I also heard of people a long time ago getting baptized by nuns. Does anyone have any information on this? Any would be greatly appreciated.

[/quote]

Anyone can validly Baptize in an emergency. The Ordinary ministers pf Baptism outside of an emergency are a Piest and Bishop, a Deacon can also Baptize with the pastors permission.

If a child is Baptized in the hospital under emergency conditions validly, the Baptism is required to be recorded in the parish Baptism register ASAP. The Church then supplies the additional Rites of Baptism if the child recovers. The child is NOT re-Baptized.

Deacon Joseph,

Just to elaborate a little. If I am correct in thinking that you are a Catholic deacon, I would have thought a number of the things below would have been covered in your formation prior to ordination, and apologize for any redundancy. They may be interesting to others though.

As pointed out, baptism, validly conferred, is not repeatable. This is implicit in canon 864: Every person not yet baptized and only such a person is able to be baptized. The matter of conditional baptism is treated in canon 869, when doubt of fact or doubt of validity exists after diligent investigation.

A deacon is also an ordinary minister of baptism. Canon 861 §1 states that the ordinary minister of baptism is a bishop, presbyter or deacon, with due regard for the prescription of can. 530, n. 1.

Canon 530 says that baptism is especially entrusted to the pastor but does not say it is reserved to him. Anyone else baptizing in a parish, apart from danger of death, whether deacon or priest, must have the consent of the pastor to lawfully baptize. At least a tacit consent is needed. Also see canon 862.

When if an infant is baptized in danger of death according to the shorter rite by an** ordinary minister **and then recovers, the Rite of Bringing a Baptized Child to the Church is used. This text is found in the Rite of Baptism for Children. A liturgy of the word, the explanatory rites (e.g., anointing with chrism, white garment, candle, etc.) and various blessings are involved. The text can be consulted for details.

It may also be suitably adapted for use when, for some reason, the infant was not baptized by a Catholic minister of canon 861, but rather by a minister of a non Catholic Church or ecclesial community, or some generic Christian baptism, or a Catholic layperson, or for that matter, by anyone with right intention, proper form and proper matter. (The list of reasons given in the Rite of Bringing for its use also include a period of persecution or of disagreement between the parents that prevented but the list is not exhaustive. To me, they suggest situations in which baptism was conferred by someone other than a Catholic minister.)

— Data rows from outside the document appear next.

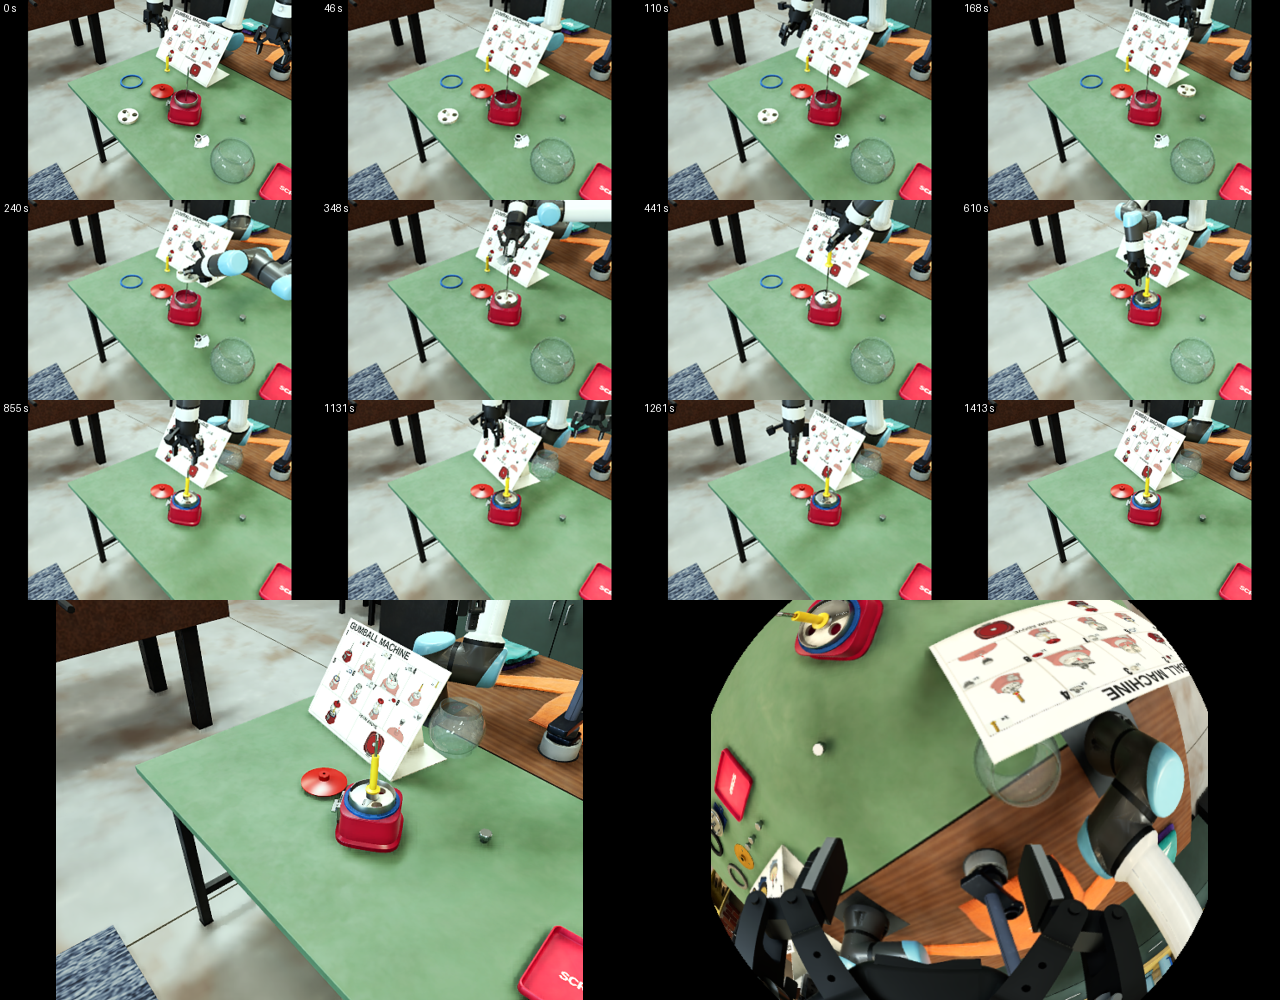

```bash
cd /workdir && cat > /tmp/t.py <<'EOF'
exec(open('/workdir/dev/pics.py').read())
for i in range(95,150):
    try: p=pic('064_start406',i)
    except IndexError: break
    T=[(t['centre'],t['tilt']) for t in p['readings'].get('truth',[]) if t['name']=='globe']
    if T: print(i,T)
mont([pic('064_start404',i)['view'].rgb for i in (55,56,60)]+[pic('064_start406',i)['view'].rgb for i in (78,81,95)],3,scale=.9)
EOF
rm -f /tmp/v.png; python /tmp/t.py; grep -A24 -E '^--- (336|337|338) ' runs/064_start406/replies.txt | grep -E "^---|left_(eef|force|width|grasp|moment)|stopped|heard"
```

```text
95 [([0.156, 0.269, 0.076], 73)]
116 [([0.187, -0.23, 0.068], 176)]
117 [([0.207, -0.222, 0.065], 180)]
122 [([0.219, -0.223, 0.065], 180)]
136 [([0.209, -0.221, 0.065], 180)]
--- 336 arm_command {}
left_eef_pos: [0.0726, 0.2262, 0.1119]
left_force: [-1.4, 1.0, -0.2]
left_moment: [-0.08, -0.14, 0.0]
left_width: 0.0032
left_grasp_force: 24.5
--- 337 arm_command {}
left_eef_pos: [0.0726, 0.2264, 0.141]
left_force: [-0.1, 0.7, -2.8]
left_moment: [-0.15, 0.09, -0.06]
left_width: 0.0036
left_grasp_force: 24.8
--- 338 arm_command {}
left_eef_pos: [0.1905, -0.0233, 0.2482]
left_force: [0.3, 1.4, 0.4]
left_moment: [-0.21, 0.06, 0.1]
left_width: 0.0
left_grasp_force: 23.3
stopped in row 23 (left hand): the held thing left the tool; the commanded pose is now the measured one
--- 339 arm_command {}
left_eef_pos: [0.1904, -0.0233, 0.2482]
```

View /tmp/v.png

In this Rite, the parents are asked " What do you ask of God’s Church, now that your child has been baptized?" They respond “We ask that the whole community will know that he (she) has been received into the Church.”

While baptism is administered by someone other than the **ordinary minister **has spiritual and theological effects, an additional step is needed to receive this infant into the Church.

The infant is not capable of placing any intention to become Catholic. Instead, its parents have to place this intention. However, intention alone is insufficient, we also need someone official to accept that intention for it to have legal effect.

This may be done by an oral declaration by the parents of their intention to have the infant as a Catholic, and its acceptance by the pastor or his delegate would be signified by recording the fact in the baptismal registry.

The Rite of Bringing, as above, would seem to accomplish reception in such a case. It provides such a declaration of intention and the subsequent action of the celebrant would be seen as an act of reception.